Ни голодающие улиткоеды, ни отступающие сахибы не были реальной властью, и еще почти два года Андаманы оставались фактически брошенными. В эту пору четверо пьяных юнцов-каренов — представителей этого народа британцы завезли сюда из Бирмы, чтобы было кому работать на их фермах, — объявили себя верховными правителями архипелага и превратили Бунгало Гуденафа в свой дворец. Вечера они коротали в патио, подрисовывая усы королю Георгу на британских рупиях и кроя из скатертей государственные флаги. Часами обсуждали они национальный символ свободных островов. Будет ли это свирепая многоножка длиною в целый фут или крошечная хрупкая птичка салангана, которая лепит себе гнездо из собственной слюны? В 1948 году контора Службы лесного хозяйства стала на островах единственным представительством нового государства — как потрепанный флаг, развевающийся на предательски шатком снежном пике.
Когда ничего этого не знавший Гириджа Прасад решил перебраться в Бунгало Гуденафа, он поступил так в точности по той же самой причине, по какой оно притягивало к себе “божественных нанга”, британцев, японцев и каренов. Стоя на этой вершине и глядя, как блестит солнце на обманчиво голубом море, ты чувствовал себя властелином мира.

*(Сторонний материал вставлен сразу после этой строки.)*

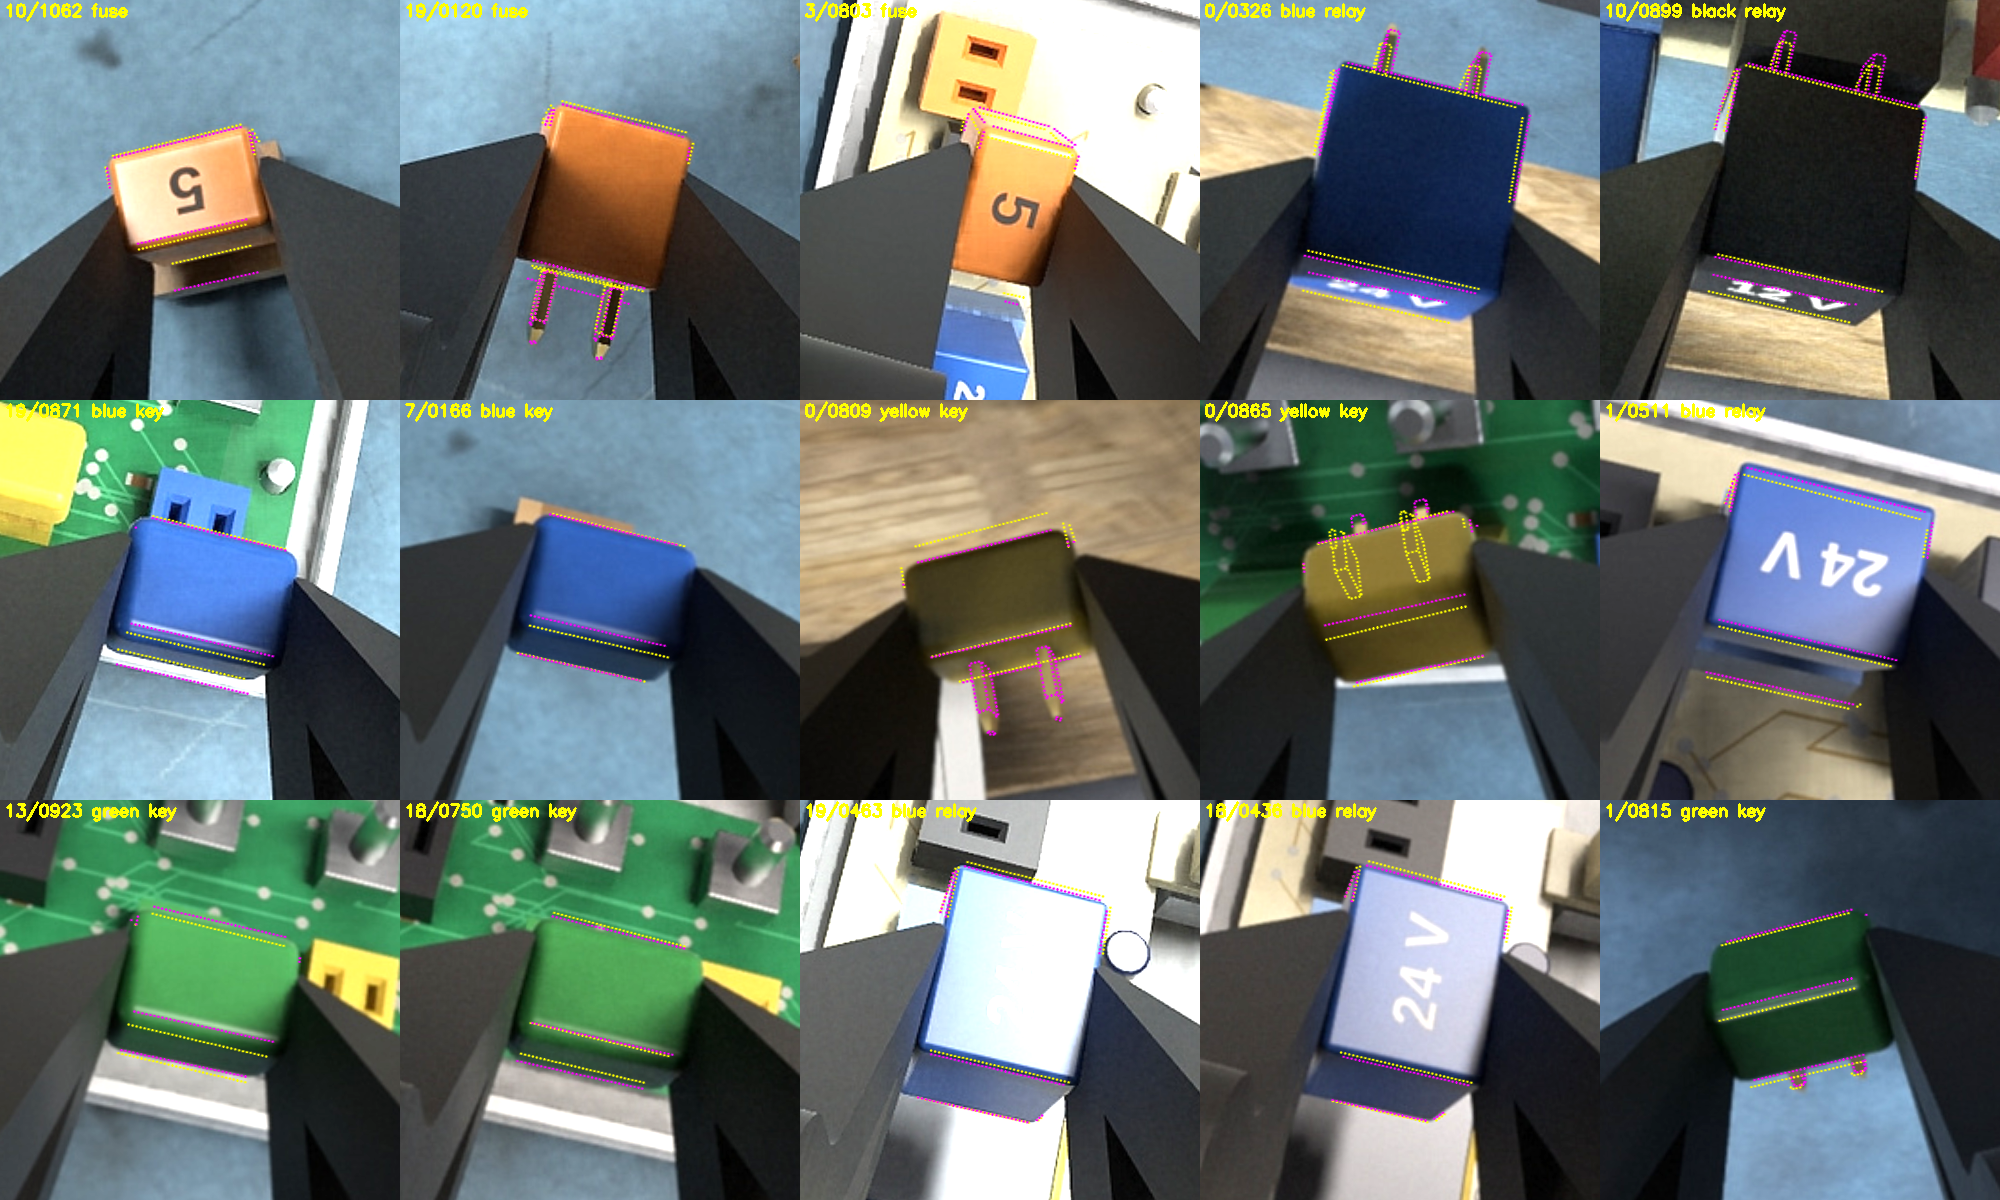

В то время как Гириджа Прасад готовился привезти сюда свою невесту, лорд Гуденаф вынашивал новые планы. Теперь он собрался в вояж по тихоокеанским островам. Пока новобрачные коротали медовый месяц в недрах затянувшейся бури, лорд возобновил свое путешествие к Богу. Бороздя воды Тихого океана, он понял, что все названия, какими бы новыми и уникальными они ни были, в конечном счете являются синонимами универсальной, но трудной для осознания истины. Природа жизни, борьба за выживание — все это остается одним и тем же, независимо от того, сколько у существа пальцев.
Вскоре он умер.
* * *
Она заставила нервничать всех, кто считал бунгало своим обиталищем, и живых, и мертвых. Как в душе Гириджи Прасада перед свадьбой, в этом доме на ходулях поселилось беспокойство. Появление Чанды Деви взволновало призраков борцов за свободу, вечно голодающих улиткоедов и самого лорда Гуденафа, который вслед за теплыми течениями дрейфовал между Тихим океаном, Андаманами и своей родовой усадьбой.
Всем призракам жилось вольготно, покуда ее ясновидческий взгляд не напомнил им об их ущербном бытии и неуклюжих манерах.
— Невежливо влезать в спальню дамы, — предупредил лорд заключенного-пенджабца, имевшего привычку разваливаться на кроватях, как собака. — А ты раздобудь себе новый мундир. Я догадываюсь, что ты погиб от взрыва, который вышиб тебе мозги и заодно сорвал с тебя одежду, но дама будет шокирована, если увидит у себя в саду голого мужчину, да еще таких микроскопических пропорций, — велел он солдату-японцу. Но тот не понимал по-английски, так что лорд Гуденаф взял на себя труд собственноручно обернуть его чресла британским флагом.
Сначала японец смутился. Но затем это чувство сменилось благодарностью.
* * *
Только во время чаепития эти двое вынуждены сидеть лицом к лицу. Ибо Чанде Деви больше нечего подавать и накрывать, и ей волей-неволей приходится сидеть смирно. Этим искусством их дом овладел давно. Он пережил бури, землетрясения и войны простым способом — намертво застыв на узком пике над океаном. Сидеть в саду, глядя, как бордовое солнце закатывается над изумрудно-зеленым архипелагом, — занятие не из самых умиротворяющих. Оно вынуждает плавать в одиноком мире мыслей, тревог и мечтаний. Но изолированности они не ощущают.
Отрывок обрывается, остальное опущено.